Le député a interrogé le ministre sur la place qui sera laissée, dans le projet de loi contre la vie chère prévu d’ici à l’été, aux marges de la grande distribution, secteur bien peu concurrentiel dans les territoires d’Outre-mer. Manuel Valls absent, c’est François-Noël Buffet, ministre auprès du ministre de l’Intérieur et éphémère ministre des Outre-mer entre septembre et décembre 2024, qui lui a répondu. « Le ministre des Outre-mer travaille à un plan de bataille complet et structurel qui s’attaque méthodiquement à tous les facteurs expliquant la cherté de la vie »

Les conséquences des essais nucléaires en Polynésie française

Cette semaine, la commission d’enquête sur les conséquences des essais nucléaires en Polynésie française a auditionné plusieurs ministres dont Sébastien Lecornu, ministre des Armées et par ailleurs ministre des Outre-mer entre 2020 et 2022.

Entre 1966 et 1996, la France a procédé à des essais nucléaires atmosphériques (46 officiellement) et souterrains (147 tirs officiellement) en Polynésie française, notamment sur les atolls de Moruroa et de Fangataufa, causant un « choc technologique, social, environnemental et sanitaire » sur le territoire, pour reprendre les mots du journaliste Tomas Statius, co-auteur d’une enquête sur le sujet.

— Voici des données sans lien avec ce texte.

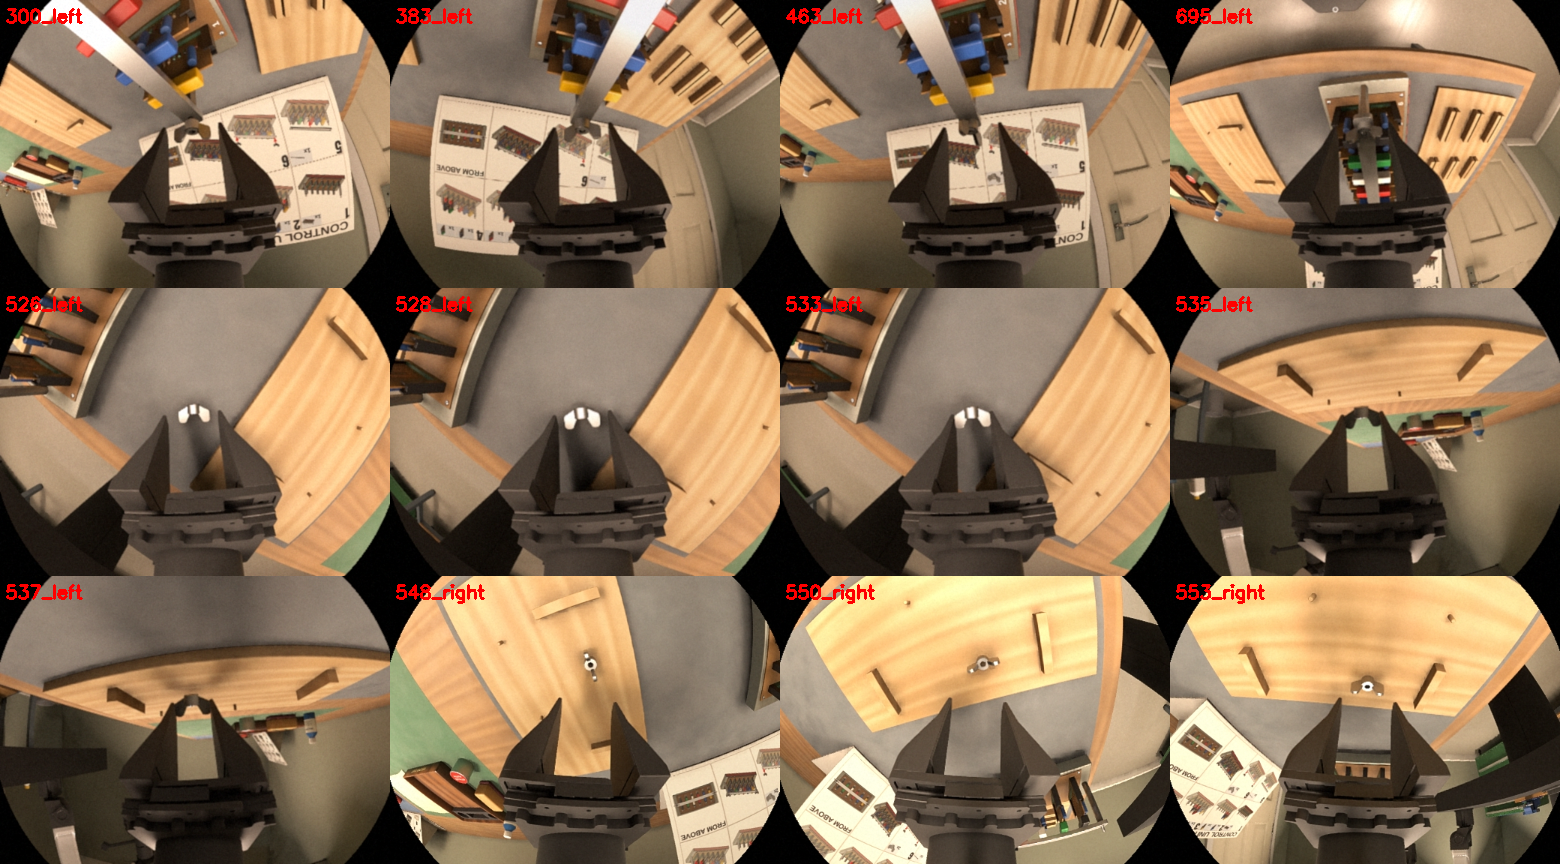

Depuis janvier, une quarantaine d’auditions ont été menées et la rapporteuse Mereana Reid Arbelot (Gauche démocrate et républicaine), députée polynésienne et secrétaire de l’Assemblée nationale, devrait publier son rapport au mois de juin.

Ainsi, au cours des auditions où des aspects techniques sont discutés, des prises paroles plus libres, et plutôt savoureuses, ont cours.

Dans les discussions autour de ce dossier où se pose nécessairement la question de savoir ce que les autorités savaient de la dangerosité des expérimentations nucléaires pour la santé des populations, Dominique Voynet, députée écologiste du Doubs, vice-présidente de la commission d’enquête et ancienne ministre de l’Aménagement du territoire et de l’Environnement entre 1997 et 2001, a ainsi vivement rétorqué à Sébastien Lecornu qui, quelques minutes auparavant, indiquait que la députée, en tant que ministre, avait eu connaissance de certains éléments du dossier.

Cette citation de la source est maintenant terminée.